Maybe you’ve felt it too…
We hate each other.
Maybe not you and me specifically, but you don’t need to go far in this broken world to find someone who hates you. They hate you for who you voted for. They hate you for what you believe. They hate you for who you are and what you stand for.
Does that bother you?
It bothers me.
In one sense, I wish it didn’t. I wish I was just immune to how other people feel about me and my beliefs. It would make life a lot easier, wouldn’t it? And, hey, for a while, I pretended I was immune. I don’t care, I told myself. But I never quite believed it.
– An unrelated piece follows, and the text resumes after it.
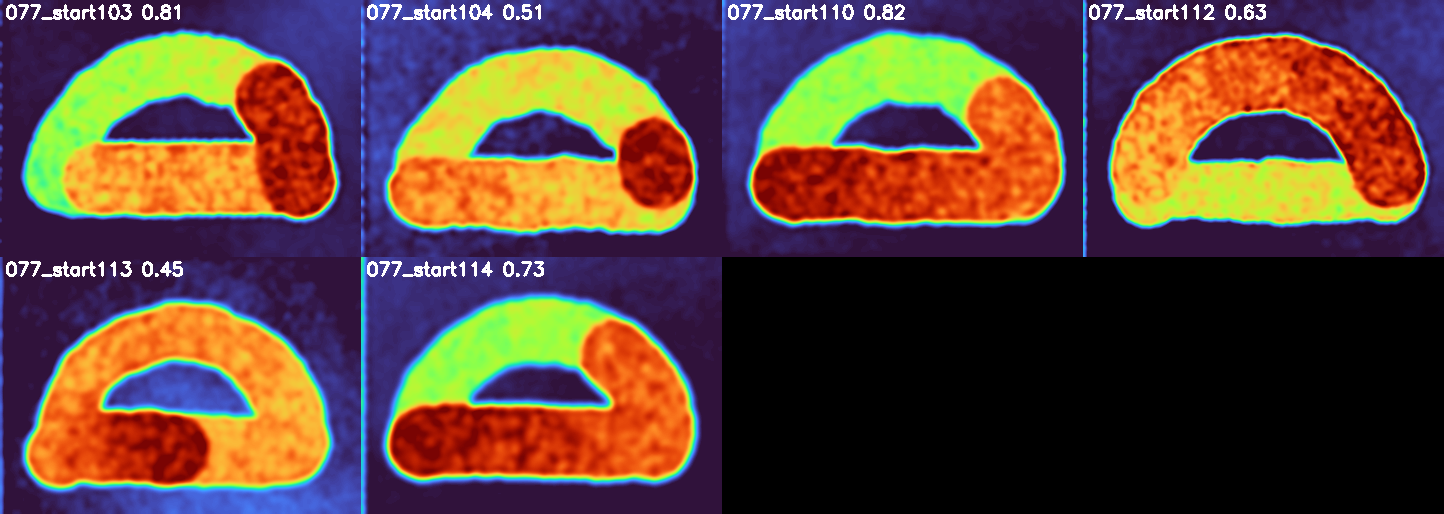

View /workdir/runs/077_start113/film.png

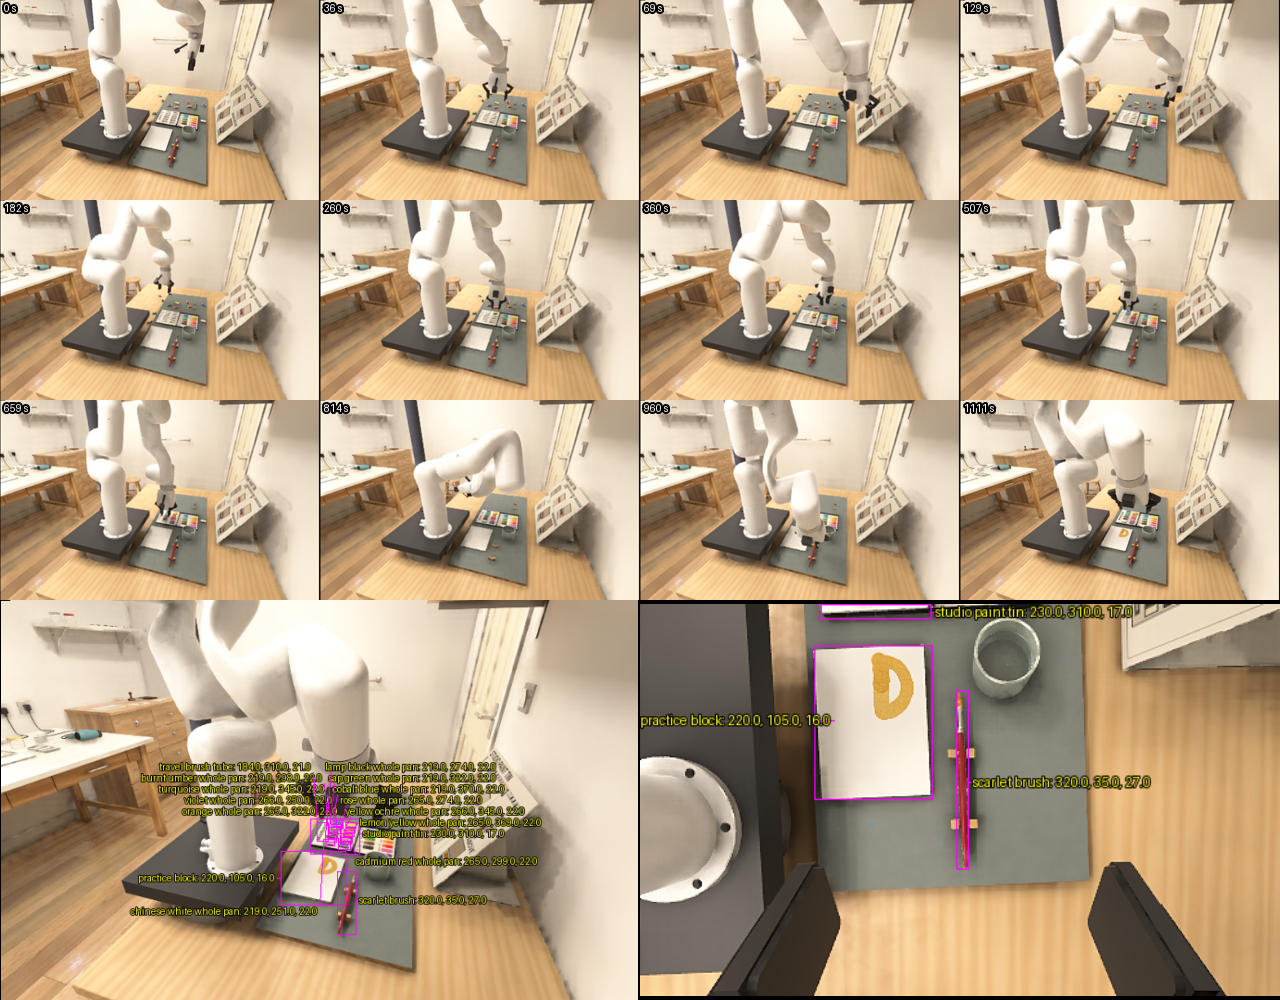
In another sense, I’m glad all this hatred does bother me. Hostility is not good. It’s not healthy. It’s not right. And it is corroding our culture. More importantly, rancor is seeping into the souls of good people and infecting them (us—you and me) with the disease of hatred, fear, and polarization.
It’s us versus them, isn’t it? No more big happy family. Dig your foxhole. Lay down the barbed wire. Set up the machine gun. And get ready for a long, long fight.
Maybe you’ve felt—as I have—the pressure to join a tribe, to drive down a stake placing you on one side or the other of our polarized world.
It’s a dilemma, isn’t it?
On one hand, the issues matter. The candidates we elect, the decisions we make, the culture we create—it all shapes the world we hand off to our children and grandchildren—assuming there is a world to hand off to them.
On the other hand, maybe people you love have joined the opposite side—people from your church, your family, your place of work, or whatever. And you’ve felt a nagging hesitation. Sure, you’re clear in your own mind about the issues and where you stand. But something doesn’t feel right. You’re rallying for the good cause, and then you see your sister, coworker, church friend, loved one over on the other side.
Maybe you feel like you’re being set up.
I’ve felt that way.
Maybe you have already been in a shouting match, online or in person, with a friend, a family member, someone you care about, someone who doesn’t comprehend your deeply held beliefs. And afterward, whether you won the argument or not, you felt diminished and sad. In your quest to build a better world, something precious was lost.
Hey, it has happened to me.
We’ve been played
We’ve been played. The price of being right, the price of progress is polarization, alienation, shouting, rants, hurt feelings, and hate.
Sure, when you join a tribe, the echo chamber of that tribe will embrace you, but out there somewhere are good people—family, friends, people you care about—who won’t understand how you could align yourself with such “lunacy.”
If this wasn’t bad enough, maybe someone tried to voice your position on the issues, but they did it the wrong way—with angry words, with mob mentality, with violence, with hate, and now the people you want to reach are farther away than ever.
There’s gotta be a better way.
I’ve thought about this for a long time, and I’ve come to a conclusion:
It’s not okay for good people to hate each other.
But how do we end the divide?
For the answer, I look heavenward.
What happens in heaven?
In heaven, former civil rights leaders live side by side with former slave owners.
Think about that for a moment.
Former civil rights leaders
Former slave owners
Side by side
And now think about this: They’re not only okay with each other, they’re best buddies, True Friends. They understand each other. They respect each other. They trust each other. They love each other.
How did that happen?
What do they have that we don’t have?
What do they know that we don’t know?
Is there some way to take the answers to those questions and import them into our culture?
I think there is. And that’s what this book is all about.